Bilindiği gibi, Güney Kafkasya dünyanın jeopolitik açıdan en zor bölgelerinden sayılır. Özellikle, son 20 yılda burada keskinliği ile seçilen süreçler oluşur. Bir yandan, büyük devletler kendi çıkarlarını sağlamak için baskılar yapıyorlar, diğer yandan ise, bazı ülkeler bağımsız dış politika yürütemiyor. Bu iki faktörün ortak etkisi sonucunda Güney Kafkasya’nın jeopolitik manzarası hayli karmaşık hale gelmiş.

Buna uygun olarak, yeni işbirliği biçimleri aramak ihtiyacı ortaya çıktı. Azerbaycan için bu mesele daha fazla aciliyet arz etmektedir. Çünkü bu ülke bölgede bağımsız siyaset yapıyor ve liderdir. Güney Kafkasya’da jeopolitik durum karmaşık oldukça yeterli işbirliği biçimleri bulmak gerekir. Tabii ki, bunun bağımsızlık ve egemenliğe öncelik veren  devlet için önemi vardır. Ermenistan gibi ön karakol statüsünde ve hep kenar güçlerin talimatı ile hareket eden ülkelere hiçbir yeni ilişkiler biçimi gerek değil.

Bakü sürekli işbirliğinin verimli modeline, tarafların eşit haklara sahip olmasına ve uluslararası hukuk normlarına uyulmasına öncelik tanıdı. Bu nedenle Azerbaycan yönetimi hep daha yararlı ilişkiler biçimi aradı. Son dönemlerde Bakü ikili ve üçlü işbirliği formatlarını aktif kullanmaktadır.

Bununla ilgili Cumhurbaşkanı İlham Aliyev 28 Mayıs – Cumhuriyet Günü’ne adanmış resmi törendeki konuşmasında bir hususu ayrıca vurguladı. Devlet başkanı söyledi: “Bizim dış politika girişimlerimiz güzel sonuçlar veriyor. Biz dış politikada ikili formatı tercih ediyoruz. Bence, bu, en makul formattır. Elbette, diğer formatlar da vardır. Onlar da kullanılır. Ancak ikili format en büyük verim veren formattır”.

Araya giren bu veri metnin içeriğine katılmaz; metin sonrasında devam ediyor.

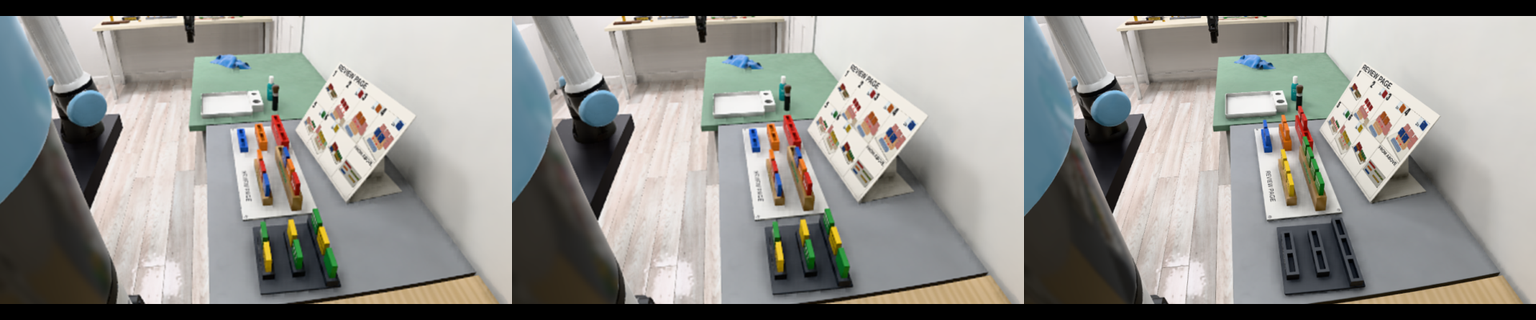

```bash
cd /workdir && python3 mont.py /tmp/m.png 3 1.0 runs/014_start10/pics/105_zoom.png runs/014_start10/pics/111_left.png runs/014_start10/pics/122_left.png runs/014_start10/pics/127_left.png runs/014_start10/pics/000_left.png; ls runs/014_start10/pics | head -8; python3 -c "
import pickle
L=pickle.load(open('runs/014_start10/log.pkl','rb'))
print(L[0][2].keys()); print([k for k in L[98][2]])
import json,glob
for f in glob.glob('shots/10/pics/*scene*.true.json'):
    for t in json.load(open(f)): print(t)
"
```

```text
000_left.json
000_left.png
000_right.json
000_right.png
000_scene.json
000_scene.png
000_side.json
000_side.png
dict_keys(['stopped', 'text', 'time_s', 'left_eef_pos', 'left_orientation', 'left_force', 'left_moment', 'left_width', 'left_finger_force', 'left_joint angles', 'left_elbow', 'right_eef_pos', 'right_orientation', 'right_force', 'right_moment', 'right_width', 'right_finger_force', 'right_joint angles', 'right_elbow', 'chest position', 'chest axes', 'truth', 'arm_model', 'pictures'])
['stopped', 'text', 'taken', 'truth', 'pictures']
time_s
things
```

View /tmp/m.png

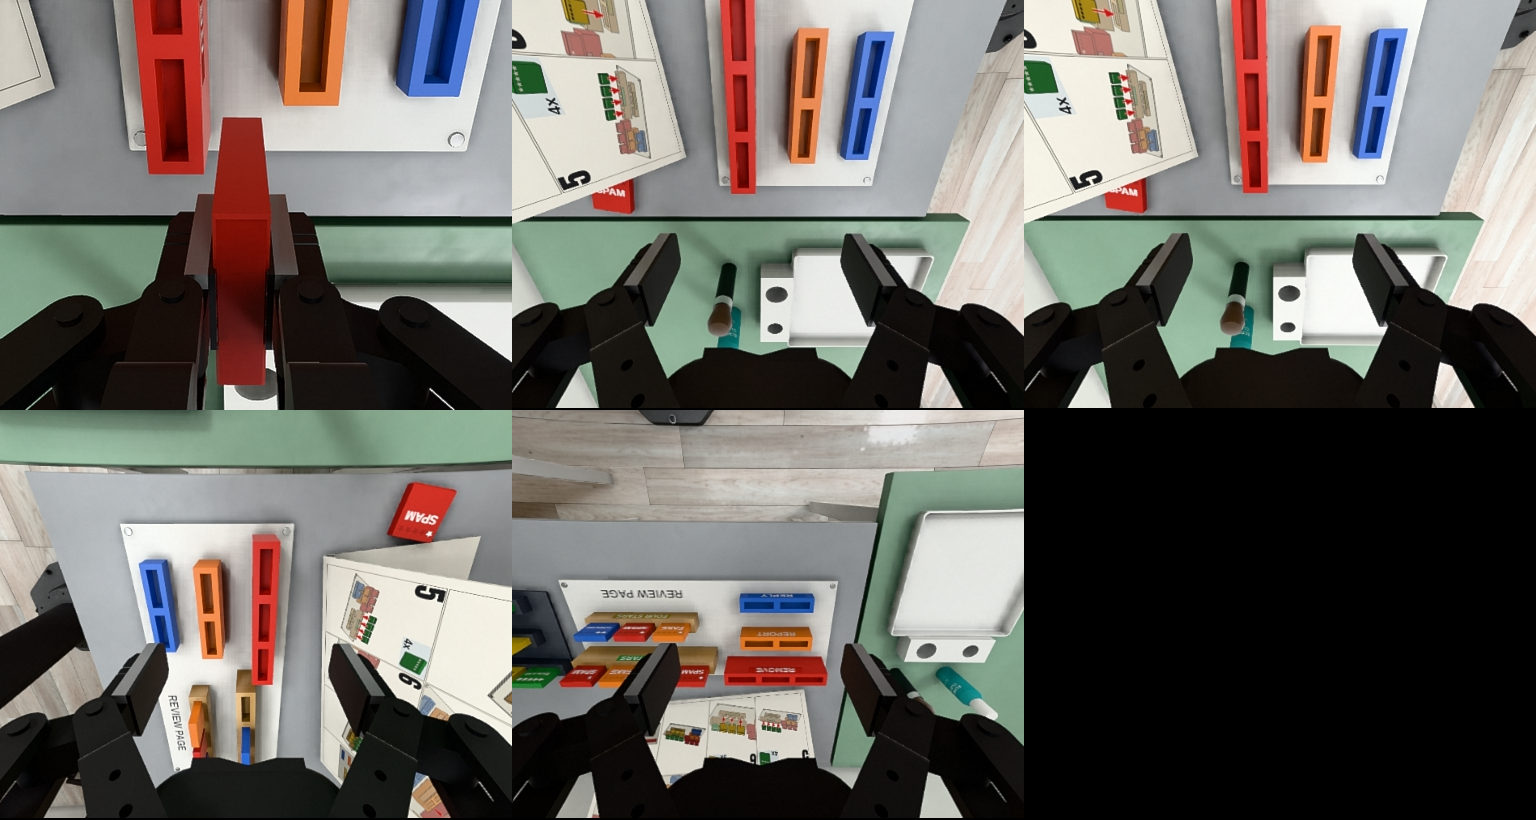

Çünkü Azerbaycan bölgenin tüm ülkeleri ile (Ermenistan hariç) işte ikili olarak ilişkileri geliştiriyor. Bu yöntemin verimi büyüktür. Çünkü tüm alanlarda işlek ve etkin işbirliği mekanizması kurmaya olanak sağlar. Bunun dışında, Bakü önemli jeopolitik temettü elde etti. Biz, Azerbaycan’ın bağımsız tutum sergilemek hakkını herkese kabul ettirmesini kastediyoruz.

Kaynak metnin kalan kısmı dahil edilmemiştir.